Co-ops for Dummies: Figure 2
A co-op at 2122 California Street NW

This leads us to another element of co-op ownership, a confusing one, but something that will bring down a buyer’s initial outlay. Dominic Turano of First Home Mortgage explained that co-op buildings often have an underlying mortgage that exists either from the original financing of the building or from a mortgage that was taken out to fund improvements. The corporation takes on the debt, and each owner pays some portion every month, proportional to the size of their unit. The taxes and interest on this underlying mortgage are tax-deductible.

What this means for a buyer purchasing a co-op in a building that has an underlying mortgage is that, during the purchase process, they will be financing significantly less than the purchase price.
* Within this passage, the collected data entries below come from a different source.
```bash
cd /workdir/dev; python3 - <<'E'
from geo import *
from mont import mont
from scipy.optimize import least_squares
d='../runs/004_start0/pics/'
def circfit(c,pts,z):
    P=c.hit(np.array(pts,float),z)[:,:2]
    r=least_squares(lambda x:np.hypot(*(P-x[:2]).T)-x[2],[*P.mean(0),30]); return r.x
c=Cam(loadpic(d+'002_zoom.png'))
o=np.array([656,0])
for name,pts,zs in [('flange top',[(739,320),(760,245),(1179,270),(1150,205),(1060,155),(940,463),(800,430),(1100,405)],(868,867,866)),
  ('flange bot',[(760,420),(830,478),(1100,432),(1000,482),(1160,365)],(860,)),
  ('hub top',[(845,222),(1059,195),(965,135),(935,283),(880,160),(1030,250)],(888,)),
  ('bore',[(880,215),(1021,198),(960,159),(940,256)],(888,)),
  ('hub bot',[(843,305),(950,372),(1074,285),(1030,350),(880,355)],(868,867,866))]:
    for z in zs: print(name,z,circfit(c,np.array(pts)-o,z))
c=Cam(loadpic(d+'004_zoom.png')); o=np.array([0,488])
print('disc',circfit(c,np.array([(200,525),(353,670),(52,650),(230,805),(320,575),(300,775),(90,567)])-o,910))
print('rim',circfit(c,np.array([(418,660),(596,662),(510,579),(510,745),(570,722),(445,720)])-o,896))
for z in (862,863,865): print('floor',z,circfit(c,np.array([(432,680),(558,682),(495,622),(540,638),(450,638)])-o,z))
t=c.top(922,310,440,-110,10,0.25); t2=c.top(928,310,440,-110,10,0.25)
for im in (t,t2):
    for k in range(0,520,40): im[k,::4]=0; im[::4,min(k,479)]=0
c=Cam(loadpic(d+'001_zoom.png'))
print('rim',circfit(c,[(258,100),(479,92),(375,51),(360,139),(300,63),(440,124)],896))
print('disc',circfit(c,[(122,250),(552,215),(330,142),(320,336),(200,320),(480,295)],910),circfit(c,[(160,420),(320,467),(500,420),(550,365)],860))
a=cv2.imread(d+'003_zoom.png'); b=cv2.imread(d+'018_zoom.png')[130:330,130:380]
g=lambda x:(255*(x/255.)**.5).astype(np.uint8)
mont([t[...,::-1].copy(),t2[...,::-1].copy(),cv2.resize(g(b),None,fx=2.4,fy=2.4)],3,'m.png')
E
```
For example, if you are buying a $300,000 unit and $130,000 of the price is the underlying mortgage, then the down payment you make would be a percentage of the remaining amount of the purchase price. In this case that would be $170,000, meaning that you would only need to pony up $17,000 if you were putting 10 percent down. Generally, information about the amount of the underlying mortgage is disclosed early on in the buying process.

Hopefully, this primer will be a helpful starting point when comparing co-op ownership to condo ownership.

Co-op owners, can you add any advice from your own experience to help UT readers who may be considering a co-op purchase?